Article | Inter-village land conflicts in Laos’ upland frontiers

New article by Diana Suhardiman et al. in Geoforum, ‘Inter-village land conflicts in Laos’ upland frontiers: From state territorialization to powers of exclusion’.

State territorialization, how the state exercises its power to impose its predefined conception of development and modernity in the context of land governance, is a widespread phenomenon in the Global South. In Laos, state territorialization strategies form an integral part of the state’s regimes of dispossession. This is most apparent from the state’s ability to impose, design, and implement national policies and programs in line with the state’s political and economic objectives, resulting in the expropriation of local community’s land by more powerful actors. We argue, however, that territorialization strategy is not the monopoly of the state. On the contrary, different groups of villagers strategically position themselves in their struggles for land, often at the expenses of other villagers, through the making of new forms and types of territories.

Taking two neighboring villages as our case study, we illustrate how villagers take center stage in reconfiguring and reproducing the state’s regimes of dispossession through powers of exclusion.

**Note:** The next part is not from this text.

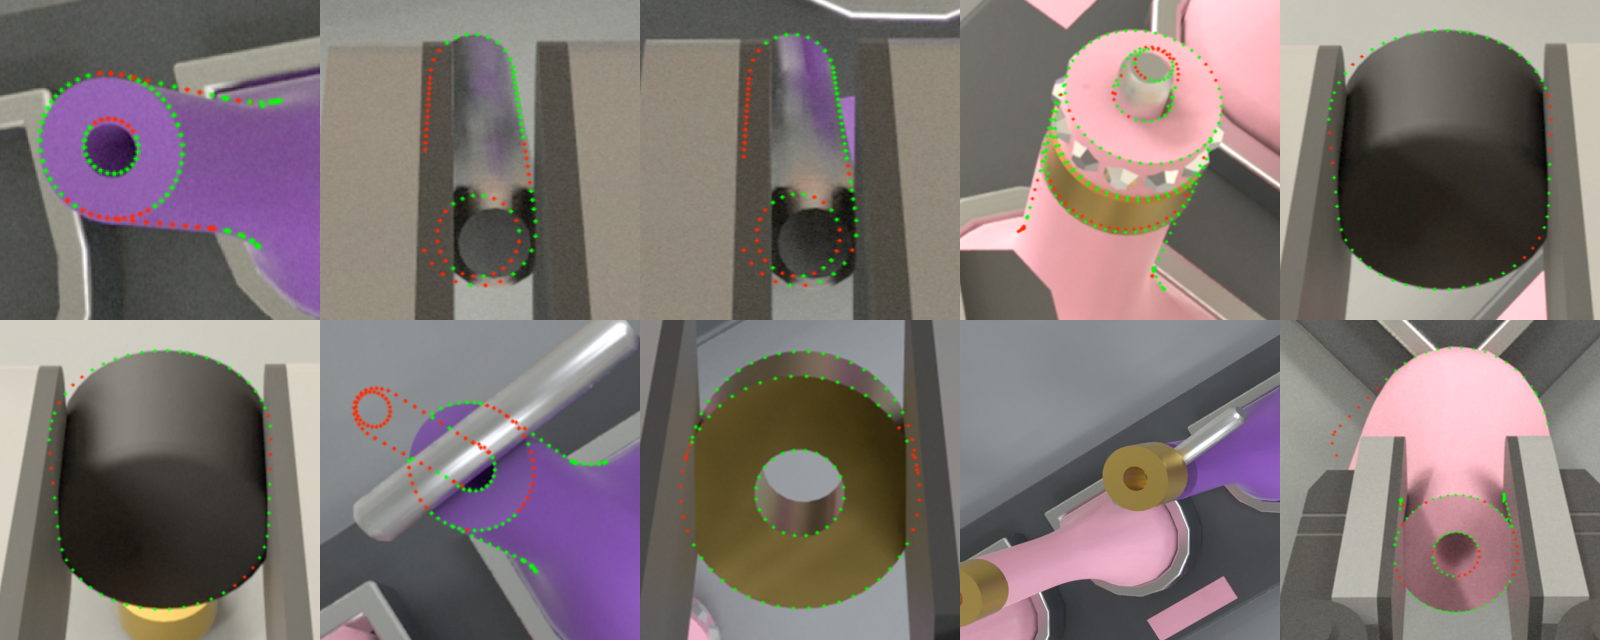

We show: 1) how the creation of local regimes of dispossession is closely interlinked with the state’s internal resettlement and land use planning program; 2) how it is conditioned by market-based processes of rural differentiation that occurred alongside changing perceptions of land value; 3) how inter-village scrambles for land have been driven by the tea boom and farm households’ decisions to transition from swidden agriculture to commercial tea cultivation; and 4) how it is manifested in unresolved inter-village land conflicts.